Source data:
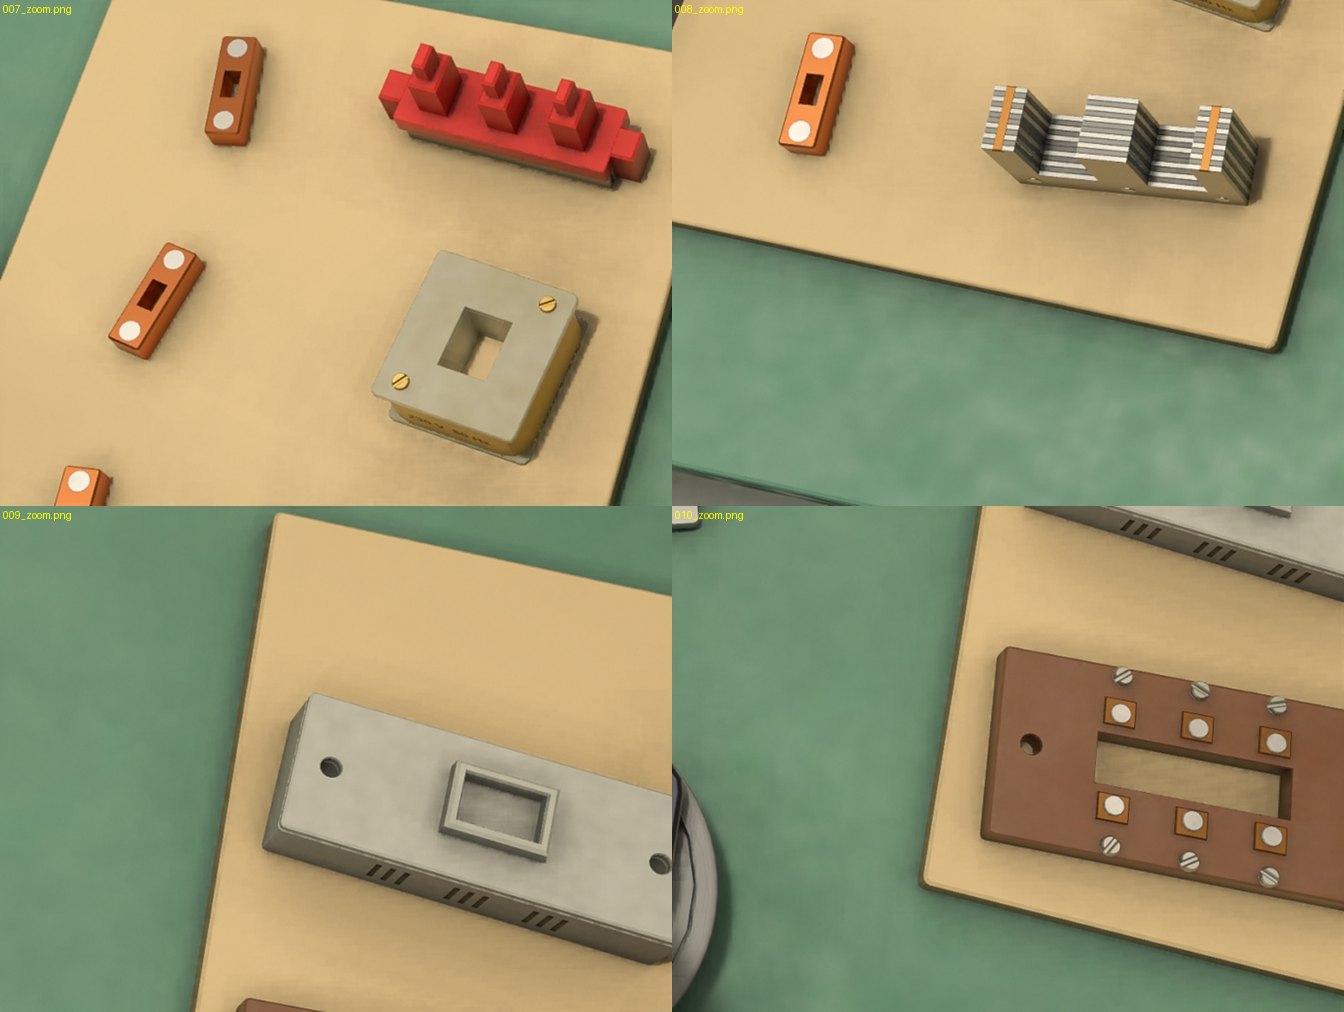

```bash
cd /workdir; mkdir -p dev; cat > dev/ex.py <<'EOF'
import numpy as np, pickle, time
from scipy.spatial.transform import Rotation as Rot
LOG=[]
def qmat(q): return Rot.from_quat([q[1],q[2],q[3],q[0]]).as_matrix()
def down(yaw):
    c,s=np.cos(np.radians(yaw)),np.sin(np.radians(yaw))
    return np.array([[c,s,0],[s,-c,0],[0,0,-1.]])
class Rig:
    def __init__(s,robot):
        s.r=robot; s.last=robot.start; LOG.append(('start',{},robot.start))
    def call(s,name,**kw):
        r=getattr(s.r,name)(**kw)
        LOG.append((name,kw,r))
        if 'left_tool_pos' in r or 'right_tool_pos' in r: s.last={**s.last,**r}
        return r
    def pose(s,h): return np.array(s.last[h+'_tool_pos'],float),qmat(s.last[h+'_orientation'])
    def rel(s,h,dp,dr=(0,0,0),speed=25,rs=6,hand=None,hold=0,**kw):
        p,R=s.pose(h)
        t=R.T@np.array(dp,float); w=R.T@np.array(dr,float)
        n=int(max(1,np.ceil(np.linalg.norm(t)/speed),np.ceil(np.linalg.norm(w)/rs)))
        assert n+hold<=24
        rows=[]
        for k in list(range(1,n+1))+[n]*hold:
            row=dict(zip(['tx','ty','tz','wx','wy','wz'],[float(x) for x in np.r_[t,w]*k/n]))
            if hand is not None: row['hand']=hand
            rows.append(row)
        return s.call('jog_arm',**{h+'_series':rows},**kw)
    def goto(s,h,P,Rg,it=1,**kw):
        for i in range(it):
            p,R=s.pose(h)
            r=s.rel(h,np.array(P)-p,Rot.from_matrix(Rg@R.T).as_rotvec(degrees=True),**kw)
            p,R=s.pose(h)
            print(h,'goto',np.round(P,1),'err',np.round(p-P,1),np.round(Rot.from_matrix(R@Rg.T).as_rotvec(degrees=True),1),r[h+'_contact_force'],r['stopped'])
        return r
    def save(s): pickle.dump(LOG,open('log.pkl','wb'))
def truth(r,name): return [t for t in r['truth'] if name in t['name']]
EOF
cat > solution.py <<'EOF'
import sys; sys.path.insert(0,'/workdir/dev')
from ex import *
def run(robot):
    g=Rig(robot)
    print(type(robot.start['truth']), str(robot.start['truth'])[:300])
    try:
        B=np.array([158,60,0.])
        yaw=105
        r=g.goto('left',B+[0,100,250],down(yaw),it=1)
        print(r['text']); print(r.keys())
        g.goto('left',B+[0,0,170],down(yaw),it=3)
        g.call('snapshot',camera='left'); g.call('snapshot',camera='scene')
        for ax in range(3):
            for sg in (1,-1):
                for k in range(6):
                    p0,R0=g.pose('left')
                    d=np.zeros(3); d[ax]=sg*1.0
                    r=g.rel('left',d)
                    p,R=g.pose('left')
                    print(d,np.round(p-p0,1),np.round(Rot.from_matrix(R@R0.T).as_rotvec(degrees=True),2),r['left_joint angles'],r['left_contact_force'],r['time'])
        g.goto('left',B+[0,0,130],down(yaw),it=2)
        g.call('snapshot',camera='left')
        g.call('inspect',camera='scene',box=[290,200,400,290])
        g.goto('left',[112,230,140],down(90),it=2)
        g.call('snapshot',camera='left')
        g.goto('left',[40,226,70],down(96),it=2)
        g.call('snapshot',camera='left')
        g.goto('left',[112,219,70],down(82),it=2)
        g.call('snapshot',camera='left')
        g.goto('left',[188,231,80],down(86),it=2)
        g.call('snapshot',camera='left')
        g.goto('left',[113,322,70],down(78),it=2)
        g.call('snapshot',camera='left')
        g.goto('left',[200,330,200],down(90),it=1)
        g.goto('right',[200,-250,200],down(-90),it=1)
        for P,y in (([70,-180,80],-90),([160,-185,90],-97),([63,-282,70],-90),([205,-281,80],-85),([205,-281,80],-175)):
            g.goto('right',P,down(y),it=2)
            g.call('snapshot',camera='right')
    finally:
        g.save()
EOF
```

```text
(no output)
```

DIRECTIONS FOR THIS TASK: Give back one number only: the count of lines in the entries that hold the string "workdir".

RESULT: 2